Lady Gaga attends the Audi Canada And Links Of London Co-Hosted Post-Screening Event For 'A Star Is Born'

Lady Gaga attends the Audi Canada And Links Of London Co-Hosted Post-Screening Event For ‘A Star Is Born’

In fact, nostrils have become one of the most meddled-with features on a celebrity woman’s body.

The only reassurance is that large bottoms have become cool again. If we can reinvigorate the big booty, why not the big snooty?

More than 50 million Facebook accounts were hacked in a breach that engineers discovered on Tuesday but which was only made public on Friday. This is the future now. Buckle up. Or quit social media…

Startling scenes at the US Senate hearing on Brett Kavanaugh, Trump’s candidate for the Supreme Court. Dr Christine Blasey Ford, a psychology professor, alleged he assaulted her when he was 17 and she 15. Kavanaugh, almost in tears, professed to be innocent. It is impossible to know the truth, but what is appalling is the number of celebrities on Ford’s side merely because she is a woman. Pop star Pink posted a photograph of Ford on Instagram, writing: ‘We see you, we hear you. We believe you.’ How ignorant. Celebrities need a tough lesson in how justice works. It’s not about liking the look of someone – it’s about evidence. Men deserve to be believed as much as women. Anything else is vigilantism.

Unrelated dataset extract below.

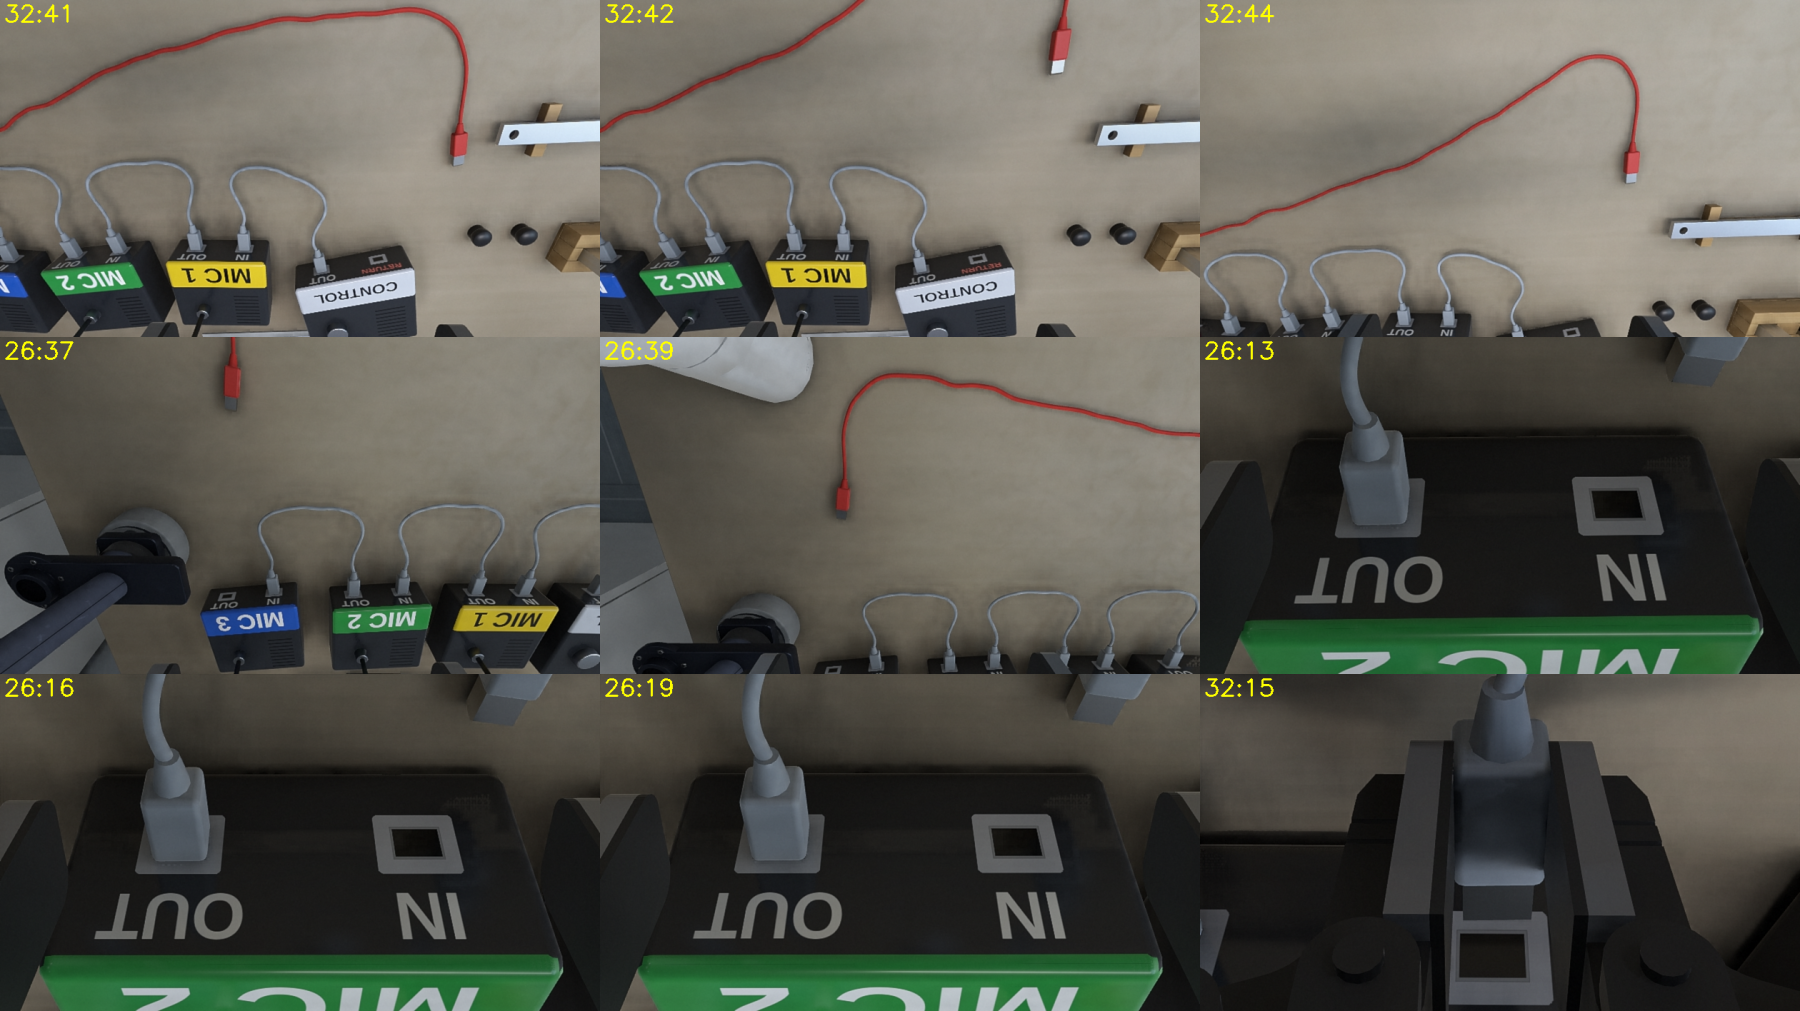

J. K. Rowling has defended herself after a Korean actress was cast as Voldemort’s pet snake, Nagini, in the Fantastic Beasts spin-off. Critics said this was racist in a scandal called ‘Nagini Backlash’. For backlash read about four sad people on Twitter… 

How can ‘woman’ be hate speech?

Am I a woman? I’m not sure, after a strange event in Liverpool last week, involving the removal of a poster that spelled out a dictionary definition.

It read, ‘Woman, women, noun, adult human female’ and was commissioned by Kellie-Jay Keen-Minshull, a feminist campaigner who has become fed up about the erasure of the word from our lexicon. This is becoming a very real problem, with Cancer Research UK recently taking out ‘woman’ from its cervical-screening literature. Keen-Minshull’s poster was up a week before it was deemed offensive by Twitter activist and NHS doctor Adrian Harrop, who isn’t transgender, but said it perpetuated ‘the spread of transphobic hate speech’.

The billboard company immediately apologised and promised to remove the poster, which demonstrates just how scared businesses are to stick up for common sense.

How have we got to a situation where a simple definition can be treated as if it were The Satanic Verses?

The French President is fast turning into Macron the Meanie – and not just because of his bad manners towards Theresa May in Salzburg. A few days earlier, he gave a jobless man the Gallic equivalent of Norman Tebbit’s ‘get on your bike’ line. He haughtily told the struggling 25-year-old: ‘If I crossed the street I’d find you one [a job].’ Which seems a bit unlikely given the French unemployment rate is 9.2 per cent versus the EU average of 6.8 per cent.